To the journal: what you need is to open the comments, but you have to change the rules. Use a registration that will need to be verified like the lotto used, so if someone is trolling, insulting, use inappropriate language and so on, she or he can be banned, sued, or whatever can or could be done. I am not sure the whole thing is possible or legal, but maybe the journal can write an article about its view on this…. And let the comments open ?
@Dominic Leleu:
Fully agree, people need to be able to held responsible for what they say on here but I think the world of AI will make it impossible to achieve.
@Markb: pity there isn’t a whole lot of benefit in working all the same,very thin line extra curry chips and tin of beans and the expectation from others that you’re better off,not by much for many.
Deleting comments is not going to make people’s opinions go away.

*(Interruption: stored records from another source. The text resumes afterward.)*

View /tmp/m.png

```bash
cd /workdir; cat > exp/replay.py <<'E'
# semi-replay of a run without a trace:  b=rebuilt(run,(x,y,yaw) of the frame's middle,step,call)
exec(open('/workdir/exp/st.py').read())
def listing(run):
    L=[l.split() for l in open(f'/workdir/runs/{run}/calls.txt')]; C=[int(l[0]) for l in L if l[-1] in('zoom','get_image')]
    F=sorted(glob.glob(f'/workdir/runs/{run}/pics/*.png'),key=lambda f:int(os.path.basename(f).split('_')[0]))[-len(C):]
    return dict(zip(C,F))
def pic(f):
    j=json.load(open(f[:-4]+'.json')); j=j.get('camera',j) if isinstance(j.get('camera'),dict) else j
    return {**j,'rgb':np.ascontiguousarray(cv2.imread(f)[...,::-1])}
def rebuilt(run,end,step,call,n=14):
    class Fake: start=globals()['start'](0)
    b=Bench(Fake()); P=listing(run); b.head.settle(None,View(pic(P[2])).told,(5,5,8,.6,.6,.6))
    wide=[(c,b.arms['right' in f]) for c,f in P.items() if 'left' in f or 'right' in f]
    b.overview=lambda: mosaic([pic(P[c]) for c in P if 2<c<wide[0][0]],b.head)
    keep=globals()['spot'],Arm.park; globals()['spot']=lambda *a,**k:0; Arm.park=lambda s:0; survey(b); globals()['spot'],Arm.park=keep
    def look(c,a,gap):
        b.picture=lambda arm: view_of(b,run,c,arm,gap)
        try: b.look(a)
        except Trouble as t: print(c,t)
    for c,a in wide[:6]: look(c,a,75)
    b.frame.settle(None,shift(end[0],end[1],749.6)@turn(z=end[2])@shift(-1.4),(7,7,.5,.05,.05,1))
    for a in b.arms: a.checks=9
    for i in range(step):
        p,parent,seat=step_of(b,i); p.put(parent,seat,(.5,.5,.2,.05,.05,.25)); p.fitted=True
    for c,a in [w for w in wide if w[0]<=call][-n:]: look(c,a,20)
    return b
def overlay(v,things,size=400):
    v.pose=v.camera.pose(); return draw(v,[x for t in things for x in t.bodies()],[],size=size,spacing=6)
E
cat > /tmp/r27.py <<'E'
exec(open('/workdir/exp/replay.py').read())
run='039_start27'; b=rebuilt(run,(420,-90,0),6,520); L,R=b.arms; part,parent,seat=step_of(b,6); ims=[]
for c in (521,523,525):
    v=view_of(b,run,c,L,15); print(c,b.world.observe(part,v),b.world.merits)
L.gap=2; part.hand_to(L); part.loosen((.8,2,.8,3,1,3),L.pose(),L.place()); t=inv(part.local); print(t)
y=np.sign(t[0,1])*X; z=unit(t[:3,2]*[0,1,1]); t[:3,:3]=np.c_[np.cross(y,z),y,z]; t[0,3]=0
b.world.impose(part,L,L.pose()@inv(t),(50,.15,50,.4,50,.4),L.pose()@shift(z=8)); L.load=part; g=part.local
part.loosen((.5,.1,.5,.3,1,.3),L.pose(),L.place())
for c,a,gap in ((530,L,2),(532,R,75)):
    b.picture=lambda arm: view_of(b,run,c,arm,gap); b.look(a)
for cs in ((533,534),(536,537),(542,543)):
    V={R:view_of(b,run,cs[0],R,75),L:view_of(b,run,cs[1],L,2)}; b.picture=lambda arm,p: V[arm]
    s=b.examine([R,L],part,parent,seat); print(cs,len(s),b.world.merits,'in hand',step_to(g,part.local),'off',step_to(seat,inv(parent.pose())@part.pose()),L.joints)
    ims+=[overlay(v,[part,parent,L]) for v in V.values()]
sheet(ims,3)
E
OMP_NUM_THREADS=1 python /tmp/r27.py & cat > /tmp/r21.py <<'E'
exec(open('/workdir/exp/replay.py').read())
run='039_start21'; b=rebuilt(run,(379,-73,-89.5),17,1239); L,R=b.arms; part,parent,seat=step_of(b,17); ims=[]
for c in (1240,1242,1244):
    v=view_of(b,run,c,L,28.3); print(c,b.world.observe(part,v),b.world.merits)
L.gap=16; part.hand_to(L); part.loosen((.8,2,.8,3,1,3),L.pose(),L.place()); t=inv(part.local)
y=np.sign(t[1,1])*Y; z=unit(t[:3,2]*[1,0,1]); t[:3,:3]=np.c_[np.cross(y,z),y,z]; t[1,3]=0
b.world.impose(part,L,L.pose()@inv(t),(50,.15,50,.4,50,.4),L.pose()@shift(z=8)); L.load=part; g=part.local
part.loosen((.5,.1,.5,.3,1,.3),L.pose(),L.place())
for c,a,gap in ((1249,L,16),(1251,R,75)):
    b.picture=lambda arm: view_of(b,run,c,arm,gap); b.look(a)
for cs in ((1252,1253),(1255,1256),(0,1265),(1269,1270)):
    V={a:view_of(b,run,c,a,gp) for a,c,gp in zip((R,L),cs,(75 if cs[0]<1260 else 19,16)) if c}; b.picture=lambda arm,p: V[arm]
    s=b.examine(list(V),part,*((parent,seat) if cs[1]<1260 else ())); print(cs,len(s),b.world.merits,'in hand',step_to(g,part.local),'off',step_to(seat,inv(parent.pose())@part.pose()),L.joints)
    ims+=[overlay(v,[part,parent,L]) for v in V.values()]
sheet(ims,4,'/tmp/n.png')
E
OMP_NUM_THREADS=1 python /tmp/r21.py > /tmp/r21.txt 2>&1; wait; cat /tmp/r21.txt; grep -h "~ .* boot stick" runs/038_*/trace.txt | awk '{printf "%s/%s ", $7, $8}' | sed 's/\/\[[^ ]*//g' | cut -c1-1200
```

The journal really is pathetic. Imagine going to university getting a degree in journalism or English etc and being part media outlet notorious for deleting facts and opinions. Yer an embarrassment
The government created this mess with their own policies. They deliberately failed to build houses in order to drive prices back up and increase property tax income. Open your eyes, and wake up people.
“Soft Costs” have made housing unaffordable in Ireland.
Now at 51% as per the Report: VAT, Council levies, inflated land prices …
No VAT or other taxes on housing in other countries.
Because, as every Economist knows, housing is a basic need and fundamental requirement for life and so cannot be taxed as with food, water, medicine, healthcare, education … etc.
This is enshrined in the Constitutions of most other countries, France, Holland, Germany, Sweden …
The Irish Constitution is badly flawed in this respect and needs to be urgently fixed by a Referendum on Housing to upgrade it. Why is this Referendum not run with the 2 proposed next Spring? … “Far from Right” to prevent citizens from fixing this badly damaging aspect of the Irish Constitution.
No one can fix the Irish “Affordable” Housing crisis until this Referendum is passed – as clearly evidenced by the damming Society of Chartered Surveyors Ireland (SCSI) report. ………… Not even Sinn Fein!